31

Mi amiga Carmen creció en el Bronx, y, según ella, uno siempre sabe dónde hay una mujer traicionada porque es la que coloca los altavoces del estéreo en la ventana y pone canciones de La Lupe a todo volumen, para que el barrio se entere de su dolor. La Lupe es la Billie Holiday cubana, la diosa caribeña del despecho.

La palabra «despecho» es muy interesante; no conozco su etimología, pero me imagino que el prefijo «des—» debe de venir de «deshacer» o «destruir», y por eso el despecho se siente no solo cuando te han roto el corazón, sino cuando alguien te ha destruido el pecho hasta el punto de que nunca será capaz de albergar un corazón sano.

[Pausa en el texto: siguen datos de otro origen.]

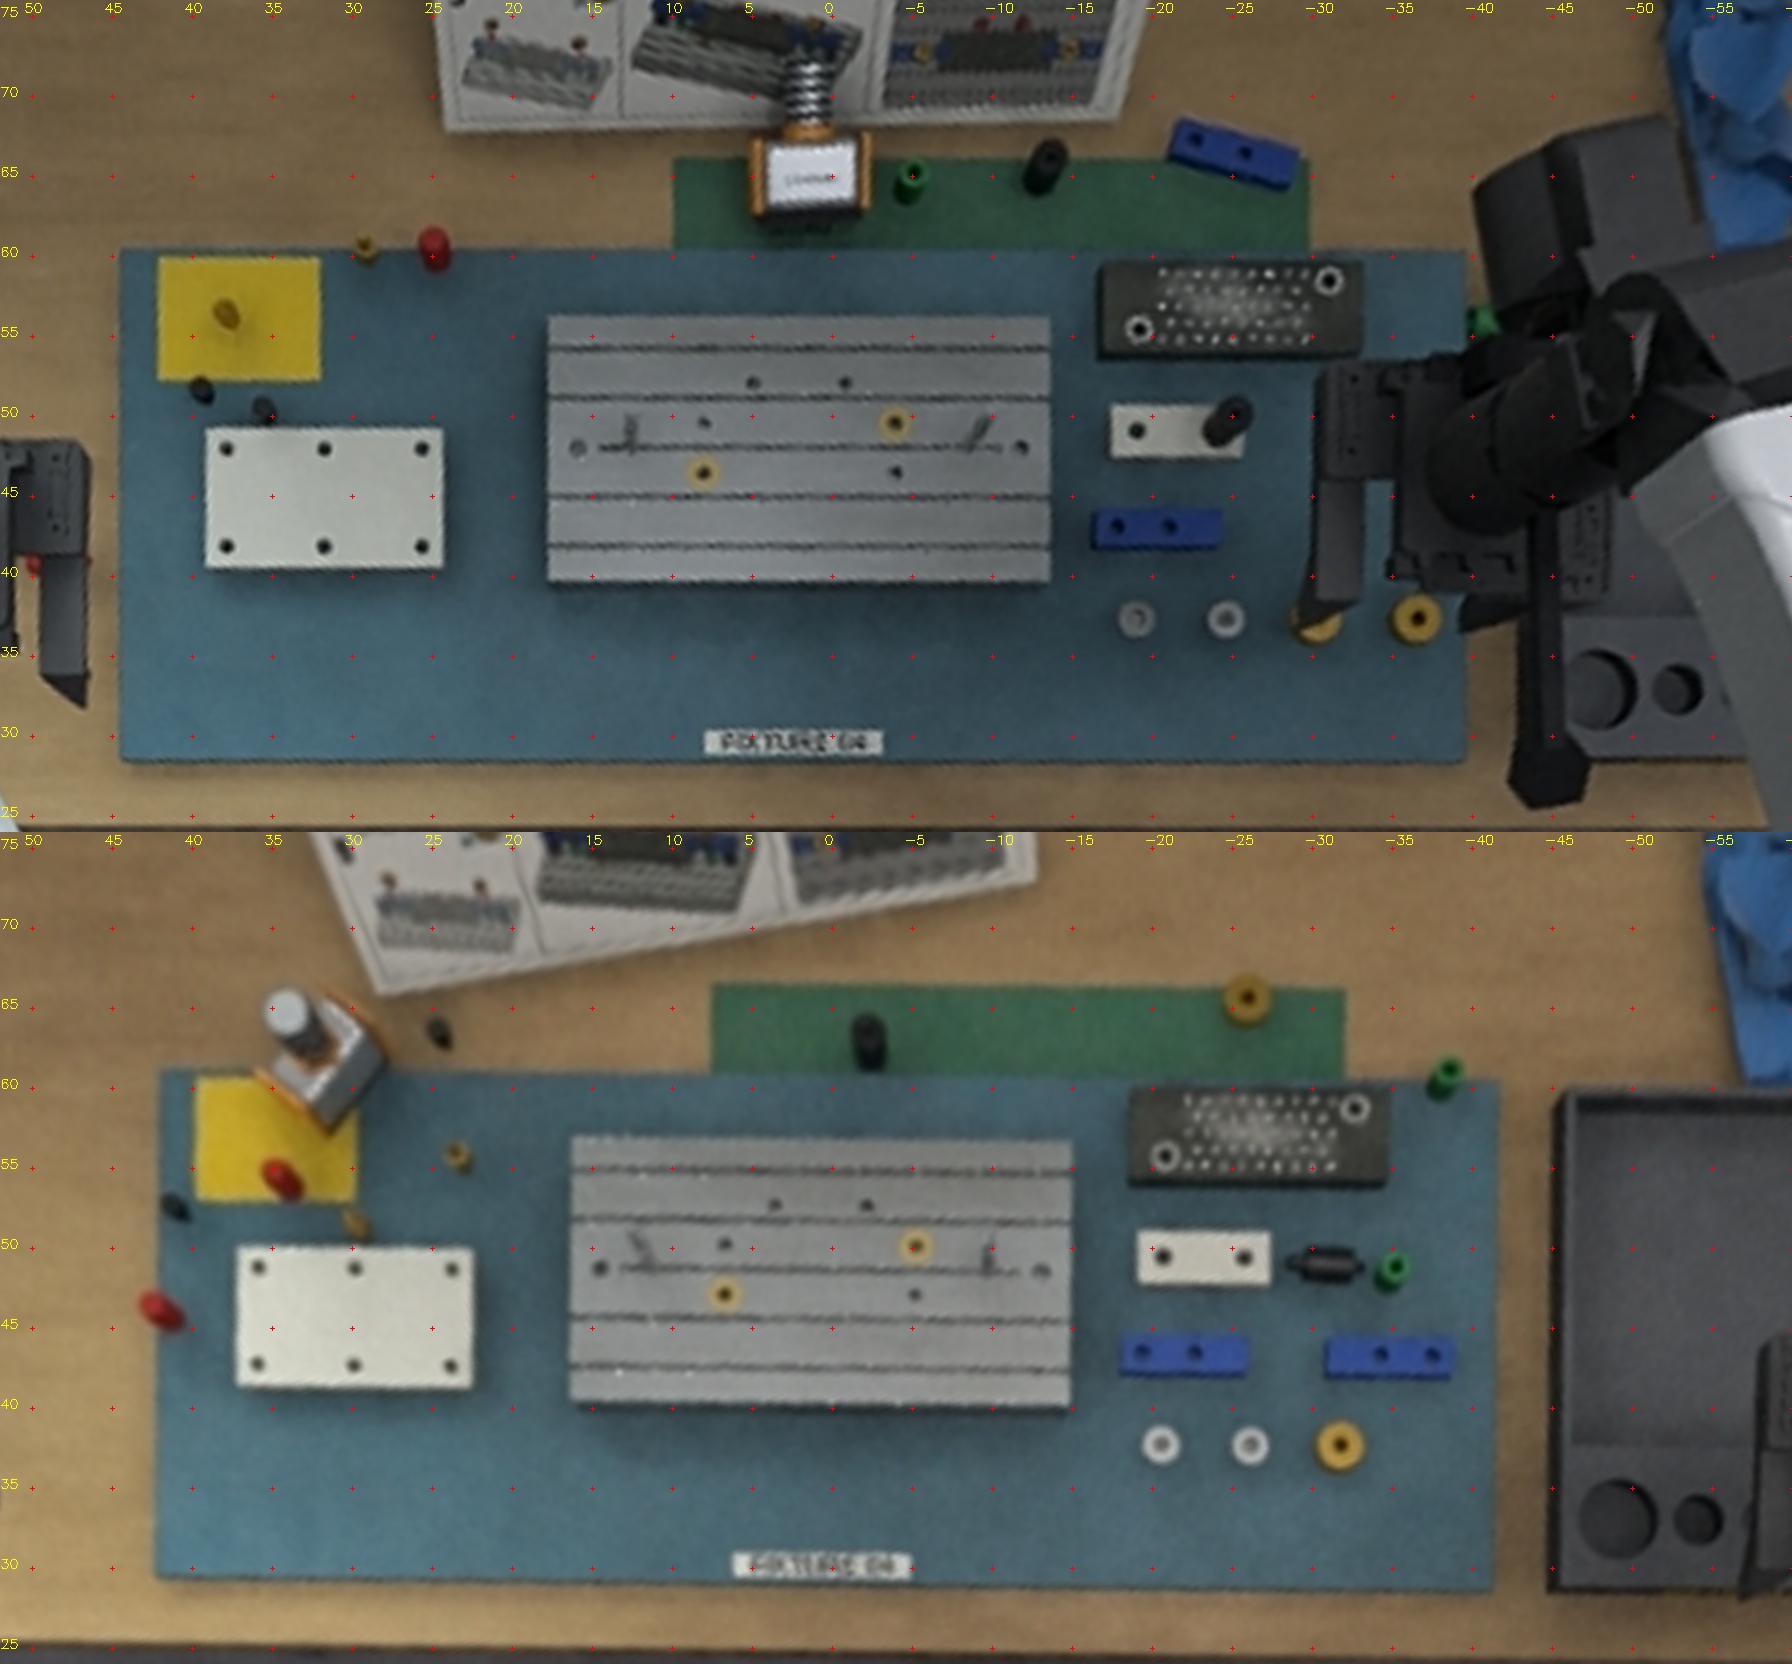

Las canciones de La Lupe a menudo cuentan la historia de un hombre traicionero y de una mujer traicionada, pero cubren una amplia gama de trampas y desengaños. Por eso, no importa cuál sea tu situación, siempre encontrarás una canción de La Lupe que ilustre la razón particular de tu despecho. Por ejemplo:

—Él te usó para conseguir sexo.

—Él solo te quería por tu dinero.

—Él te mintió para divertirse.

—Él te mintió para humillarte.

—Él te traicionó para vengarse.

—Él fingió sus sentimientos.

—Él te abandonó para irse con tu mejor amiga.

—Él te abandonó para irse con tu peor enemiga.

Y probablemente la peor de todas:

—Él te abandonó sin ninguna razón en particular.

Lo verdaderamente trágico de esta última situación es que, cuando te abandonan sin razón alguna, ni siquiera le puedes echar la culpa a otra mujer; no puedes culpar a nadie más que a ti misma, y siempre te perseguirá una vocecita que te recordará que no importa lo que hagas, siempre te abandonarán. Te abandonarán no por lo que haces o por lo que tienes, sino por lo que eres. Porque eres alguien a quien nadie puede querer. Ésa, amigos y amigas, es la forma más devastadora de despecho que existe.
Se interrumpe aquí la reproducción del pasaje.